How children experience, negotiate and connect with or resist their surroundings impacts on their health and wellbeing. In cities, various aspects of the physical and social environment can affect children's wellbeing. This edited collection brings together different accounts and experiences of children's health and wellbeing in urban environments from majority and minority world perspectives.
Privileging children's expertise, this timely volume explicitly explores the relationships between health, wellbeing and place. To demonstrate the importance of a place-based understanding of urban children's health and wellbeing, the authors unpack the meanings of the physical, social and symbolic environments that constrain or enable children's flourishing in urban environments.
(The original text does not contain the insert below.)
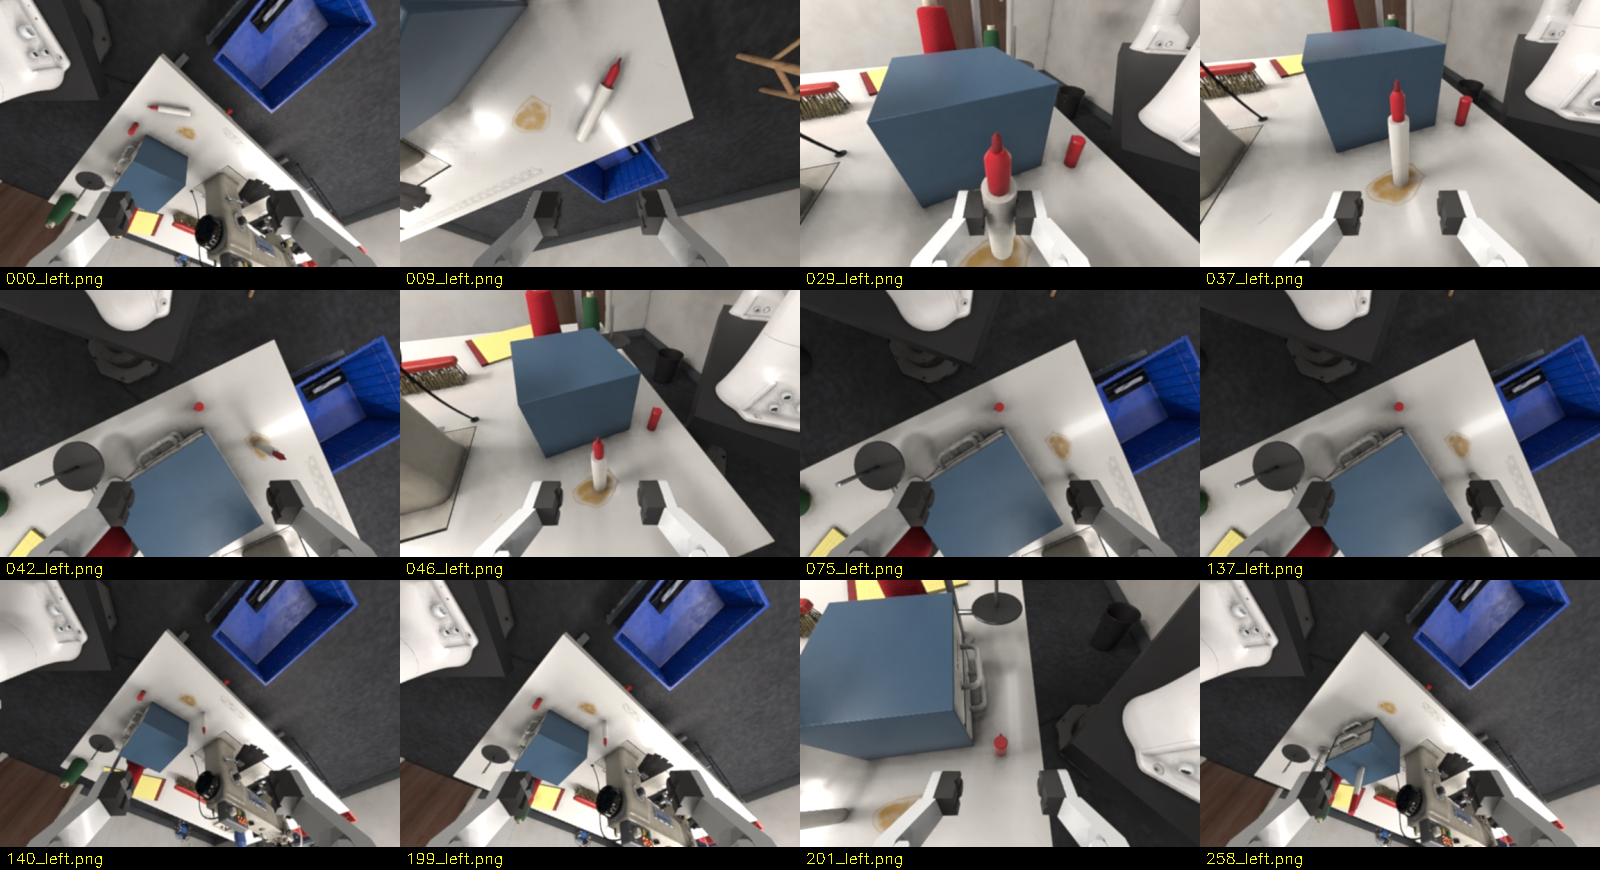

Drawing on the expertise of geographers, educationists, anthropologists, psychologists, planners and public health researchers, as well as nurses and social workers, this book, above all, sees children as the experts on their experiences of the issues that affect their wellbeing.
Children's Health and Wellbeing in Urban Environments will be fascinating reading for anyone with an interest in cultural geography, urban geography, environmental geography, children's health, youth studies or urban planning.
About the Author: Christina R. Ergler is a Lecturer in Social Geography at the University of Otago, New Zealand.
Robin Kearns is a Professor of Geography in the School of Environment at the University of Auckland, New Zealand.
Karen Witten is a Professor of Public Health at Massey University, New Zealand.